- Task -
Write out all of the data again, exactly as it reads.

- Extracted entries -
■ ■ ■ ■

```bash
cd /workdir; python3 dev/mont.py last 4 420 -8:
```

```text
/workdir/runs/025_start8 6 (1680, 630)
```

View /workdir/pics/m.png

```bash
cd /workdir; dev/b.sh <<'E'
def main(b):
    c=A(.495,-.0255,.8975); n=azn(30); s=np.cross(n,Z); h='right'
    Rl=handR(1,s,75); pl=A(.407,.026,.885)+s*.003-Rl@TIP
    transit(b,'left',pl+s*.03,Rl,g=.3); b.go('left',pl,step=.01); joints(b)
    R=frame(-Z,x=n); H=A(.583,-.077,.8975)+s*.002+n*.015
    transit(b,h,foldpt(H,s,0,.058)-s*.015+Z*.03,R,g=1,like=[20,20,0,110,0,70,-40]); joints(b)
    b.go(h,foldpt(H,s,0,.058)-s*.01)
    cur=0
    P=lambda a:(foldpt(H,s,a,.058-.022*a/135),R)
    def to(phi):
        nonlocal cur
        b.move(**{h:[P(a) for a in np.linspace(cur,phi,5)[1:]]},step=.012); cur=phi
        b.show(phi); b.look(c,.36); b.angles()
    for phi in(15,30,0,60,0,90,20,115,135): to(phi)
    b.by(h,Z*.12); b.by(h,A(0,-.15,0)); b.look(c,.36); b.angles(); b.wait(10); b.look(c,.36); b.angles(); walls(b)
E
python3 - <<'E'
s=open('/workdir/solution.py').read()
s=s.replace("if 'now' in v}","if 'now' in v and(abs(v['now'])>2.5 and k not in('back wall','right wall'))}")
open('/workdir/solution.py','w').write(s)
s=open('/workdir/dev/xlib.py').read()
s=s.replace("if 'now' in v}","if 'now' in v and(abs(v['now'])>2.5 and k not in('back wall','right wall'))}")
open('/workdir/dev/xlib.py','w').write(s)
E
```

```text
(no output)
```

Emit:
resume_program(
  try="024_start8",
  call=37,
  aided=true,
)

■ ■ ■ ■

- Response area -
```bash
cd /workdir; python3 dev/mont.py last 4 420 -8:
```

```text
/workdir/runs/025_start8 6 (1680, 630)
```

View /workdir/pics/m.png

```bash
cd /workdir; dev/b.sh <<'E'
def main(b):
    c=A(.495,-.0255,.8975); n=azn(30); s=np.cross(n,Z); h='right'
    Rl=handR(1,s,75); pl=A(.407,.026,.885)+s*.003-Rl@TIP
    transit(b,'left',pl+s*.03,Rl,g=.3); b.go('left',pl,step=.01); joints(b)
    R=frame(-Z,x=n); H=A(.583,-.077,.8975)+s*.002+n*.015
    transit(b,h,foldpt(H,s,0,.058)-s*.015+Z*.03,R,g=1,like=[20,20,0,110,0,70,-40]); joints(b)
    b.go(h,foldpt(H,s,0,.058)-s*.01)
    cur=0
    P=lambda a:(foldpt(H,s,a,.058-.022*a/135),R)
    def to(phi):
        nonlocal cur
        b.move(**{h:[P(a) for a in np.linspace(cur,phi,5)[1:]]},step=.012); cur=phi
        b.show(phi); b.look(c,.36); b.angles()
    for phi in(15,30,0,60,0,90,20,115,135): to(phi)
    b.by(h,Z*.12); b.by(h,A(0,-.15,0)); b.look(c,.36); b.angles(); b.wait(10); b.look(c,.36); b.angles(); walls(b)
E
python3 - <<'E'
s=open('/workdir/solution.py').read()
s=s.replace("if 'now' in v}","if 'now' in v and(abs(v['now'])>2.5 and k not in('back wall','right wall'))}")
open('/workdir/solution.py','w').write(s)
s=open('/workdir/dev/xlib.py').read()
s=s.replace("if 'now' in v}","if 'now' in v and(abs(v['now'])>2.5 and k not in('back wall','right wall'))}")
open('/workdir/dev/xlib.py','w').write(s)
E
```

```text
(no output)
```

Emit:
resume_program(
  try="024_start8",
  call=37,
  aided=true,
)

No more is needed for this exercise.